これまでのキャリアでこだわってきたのは『事業開発』と『成長企業』 これまでのキャリアでこだわってきたのは『事業開発』と『成長企業』

Vol.09

これまでのキャリアでこだわってきたのは『事業開発』と『成長企業』

株式会社ジンズ(旧株式会社ジェイアイエヌ)

管理本部ゼネラルマネージャー香川 憲昭氏

販売本数150万本を突破したパソコン用メガネ「JINS PC」で視力矯正を必要としない人向けの市場を新たに創出するなど、成熟市場と思われていた眼鏡の世界で躍進を続けるジンズ。執行役員の香川憲昭氏はこれまでの成長企業でのマネジメント経験や知識を活かし、同社の急成長に貢献している。
40人のベンチャーが2000人規模に成長する過程をサポート
入江
まず、香川さんのご経歴について教えて頂けますでしょうか。
香川
はい。私は新卒で当時の国際電信電話、現在のKDDIに入社し最初は法人営業を担当しました。その後、事業開発本部へ異動し、主に新規事業の企画や既に立ち上がっているグループ会社のマネジメントに関わる機会が増えました。もともと私は企業経営や事業開発に対する関心があったのですが、そこからさらに興味が強くなっていきました。折しも90年代後半で、空前のベンチャーブームが盛り上がっている頃。KDDIは素晴らしい会社ですが、私自身のキャリアを切り拓くという意味で一念発起する必要があるのではと思い、2001年にドリームインキュベータ(以下、DI)に転職し2006年末まで働いた後、2007年にジンズに転職し、現在に至ります。
入江
なぜKDDIからコンサルティングファームのDIへ転職されたのですか。
香川
ベンチャー企業の支援、及びハンズオンでお客様と一緒に事業をつくっていく経験ができそうだったことが一つ。
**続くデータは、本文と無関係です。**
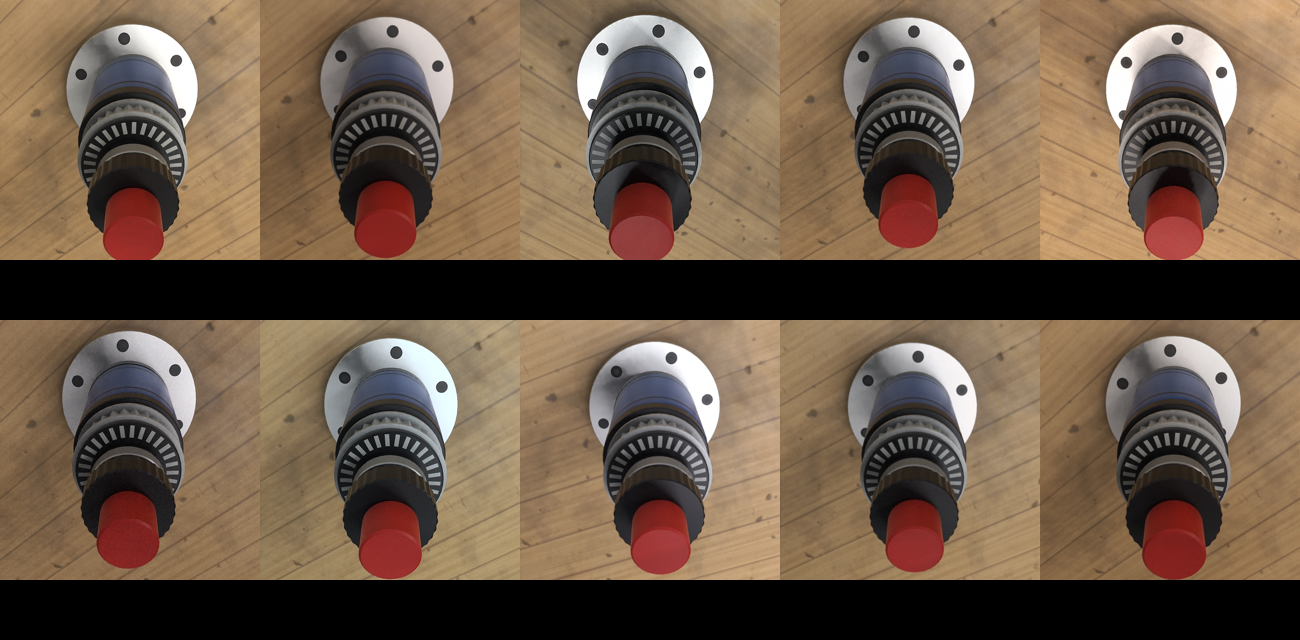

そして自分に経営や事業開発に関する知識が足りないことを自覚していたので、仕事を通じそれを学べることの二点が主な理由です。入社時のDIはまだ未上場で社員数も20名くらいでしたが、あまり迷いはなかったですね。他に有力な選択肢として海外留学を考えた時期もあったのですが、コンサルタントとして直接お客様と向き合い、経営課題そのものと格闘する中で蓄積される知識や経験は他に代え難いと考えたのです。実際、DIでは他ではあり得ない稀有な経験ができたと思います。
入江
DIではどんなプロジェクトに従事し、どんなことを学びましたか。
香川
当時のDIはコンサルティングビジネスとベンチャー支援の両輪で回っていたので、両者の経験をまんべんなく積んでいくことが求められ、体半分は大企業向けのコンサルティング、もう半分はベンチャー支援という形で非常に多くのプロジェクトに関わりました。中でも学ぶことが多かったのは、ある有力不動産ベンチャーとのお付き合いでした。社員数40人くらいの時からお付き合いが始まり、ジャスダック上場、東証一部上場、そして社員数2000人へと成長する過程で成長段階ごとに変わっていく経営課題の解決を支援する機会に恵まれたのです。成長段階に応じて経営課題が変わり、我々もそれに対応してしっかり支援するという形で企業の急成長に伴走できたことは非常に幸運でした。
入江
DIで手がけたベンチャー支援の内容について、もう少し詳しくお聞かせください。
香川
DIでは主に経営戦略を支援することが多かったです。ただ、外部の人間が成長戦略を策定し「はい、これ」と渡しても、人材や経営資源の限られたベンチャーではうまくいきません。そうではなく私たちはお客様と共に経営課題と向き合い、共に悩みながら最終的に「こっちの方向に行くべきである」と戦略づくりのプロセスを共にするスタイルでプロジェクトを進めていきました。そうすると結果的に現場を引っ張っているリーダーの皆さんが結論に納得感を持ちやすくなるわけです。また、ベンチャーの強みはトップの号令一下、みんなが一つの方向へ走っていくことで、一時期はその強みによって成長ステップを一気に駆け上がることができます。しかし、ある程度規模が拡大するとその強みが弱みに転じるフェーズがやってきます。トップの号令で動いてきた組織はたいてい「上からの命令を待っていればいい」という行動様式になってしまうのです。それを防ぐには自分の頭で考える人を増やすとともに、同じビジョンに向かって航海する仲間になってもらう必要があります。個々人が勝手な方向に向かっては組織がバラバラになってしまいますから。そうしたサポートをすることがベンチャー支援プロジェクトでは多かったですね。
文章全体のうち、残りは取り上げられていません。